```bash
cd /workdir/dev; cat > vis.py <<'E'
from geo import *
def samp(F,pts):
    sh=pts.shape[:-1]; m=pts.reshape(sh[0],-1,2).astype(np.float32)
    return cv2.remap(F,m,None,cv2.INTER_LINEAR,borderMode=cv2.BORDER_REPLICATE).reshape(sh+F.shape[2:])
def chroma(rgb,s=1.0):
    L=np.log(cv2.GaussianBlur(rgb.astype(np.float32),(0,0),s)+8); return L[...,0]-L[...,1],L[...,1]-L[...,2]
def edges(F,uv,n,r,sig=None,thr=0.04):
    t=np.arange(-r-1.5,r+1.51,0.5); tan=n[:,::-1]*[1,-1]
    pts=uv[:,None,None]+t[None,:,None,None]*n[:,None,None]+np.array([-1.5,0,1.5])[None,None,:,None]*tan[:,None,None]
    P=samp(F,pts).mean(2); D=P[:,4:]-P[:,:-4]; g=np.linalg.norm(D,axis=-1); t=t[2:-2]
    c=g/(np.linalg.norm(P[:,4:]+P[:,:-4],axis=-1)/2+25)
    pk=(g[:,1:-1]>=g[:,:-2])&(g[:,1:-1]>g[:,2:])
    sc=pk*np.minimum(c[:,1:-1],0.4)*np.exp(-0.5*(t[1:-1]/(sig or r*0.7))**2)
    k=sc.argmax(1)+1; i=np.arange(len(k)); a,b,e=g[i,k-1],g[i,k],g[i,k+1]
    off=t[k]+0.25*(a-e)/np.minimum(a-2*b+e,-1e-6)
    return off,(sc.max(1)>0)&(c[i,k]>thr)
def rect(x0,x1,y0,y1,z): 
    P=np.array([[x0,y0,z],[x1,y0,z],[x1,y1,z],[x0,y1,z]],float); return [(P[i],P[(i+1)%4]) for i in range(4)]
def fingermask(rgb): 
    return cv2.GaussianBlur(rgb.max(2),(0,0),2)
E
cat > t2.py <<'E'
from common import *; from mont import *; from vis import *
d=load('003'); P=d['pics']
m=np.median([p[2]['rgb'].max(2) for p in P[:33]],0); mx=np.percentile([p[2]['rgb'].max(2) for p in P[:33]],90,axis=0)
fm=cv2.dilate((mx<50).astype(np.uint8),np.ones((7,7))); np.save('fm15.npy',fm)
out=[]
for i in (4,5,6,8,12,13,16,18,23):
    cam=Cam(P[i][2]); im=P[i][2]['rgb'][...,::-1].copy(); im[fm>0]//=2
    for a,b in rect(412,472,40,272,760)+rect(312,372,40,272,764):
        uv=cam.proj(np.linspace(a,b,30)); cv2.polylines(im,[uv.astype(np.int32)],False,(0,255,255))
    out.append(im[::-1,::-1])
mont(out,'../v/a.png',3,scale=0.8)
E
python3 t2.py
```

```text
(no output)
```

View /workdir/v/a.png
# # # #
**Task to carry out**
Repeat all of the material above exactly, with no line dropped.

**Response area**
```bash
cd /workdir/dev; cat > vis.py <<'E'
from geo import *
def samp(F,pts):
    sh=pts.shape[:-1]; m=pts.reshape(sh[0],-1,2).astype(np.float32)
    return cv2.remap(F,m,None,cv2.INTER_LINEAR,borderMode=cv2.BORDER_REPLICATE).reshape(sh+F.shape[2:])
def chroma(rgb,s=1.0):
    L=np.log(cv2.GaussianBlur(rgb.astype(np.float32),(0,0),s)+8); return L[...,0]-L[...,1],L[...,1]-L[...,2]
def edges(F,uv,n,r,sig=None,thr=0.04):
    t=np.arange(-r-1.5,r+1.51,0.5); tan=n[:,::-1]*[1,-1]
    pts=uv[:,None,None]+t[None,:,None,None]*n[:,None,None]+np.array([-1.5,0,1.5])[None,None,:,None]*tan[:,None,None]
    P=samp(F,pts).mean(2); D=P[:,4:]-P[:,:-4]; g=np.linalg.norm(D,axis=-1); t=t[2:-2]
    c=g/(np.linalg.norm(P[:,4:]+P[:,:-4],axis=-1)/2+25)
    pk=(g[:,1:-1]>=g[:,:-2])&(g[:,1:-1]>g[:,2:])
    sc=pk*np.minimum(c[:,1:-1],0.4)*np.exp(-0.5*(t[1:-1]/(sig or r*0.7))**2)
    k=sc.argmax(1)+1; i=np.arange(len(k)); a,b,e=g[i,k-1],g[i,k],g[i,k+1]
    off=t[k]+0.25*(a-e)/np.minimum(a-2*b+e,-1e-6)
    return off,(sc.max(1)>0)&(c[i,k]>thr)
def rect(x0,x1,y0,y1,z): 
    P=np.array([[x0,y0,z],[x1,y0,z],[x1,y1,z],[x0,y1,z]],float); return [(P[i],P[(i+1)%4]) for i in range(4)]
def fingermask(rgb): 
    return cv2.GaussianBlur(rgb.max(2),(0,0),2)
E
cat > t2.py <<'E'
from common import *; from mont import *; from vis import *
d=load('003'); P=d['pics']
m=np.median([p[2]['rgb'].max(2) for p in P[:33]],0); mx=np.percentile([p[2]['rgb'].max(2) for p in P[:33]],90,axis=0)
fm=cv2.dilate((mx<50).astype(np.uint8),np.ones((7,7))); np.save('fm15.npy',fm)
out=[]
for i in (4,5,6,8,12,13,16,18,23):
    cam=Cam(P[i][2]); im=P[i][2]['rgb'][...,::-1].copy(); im[fm>0]//=2
    for a,b in rect(412,472,40,272,760)+rect(312,372,40,272,764):
        uv=cam.proj(np.linspace(a,b,30)); cv2.polylines(im,[uv.astype(np.int32)],False,(0,255,255))
    out.append(im[::-1,::-1])
mont(out,'../v/a.png',3,scale=0.8)
E
python3 t2.py
```

```text
(no output)
```

View /workdir/v/a.png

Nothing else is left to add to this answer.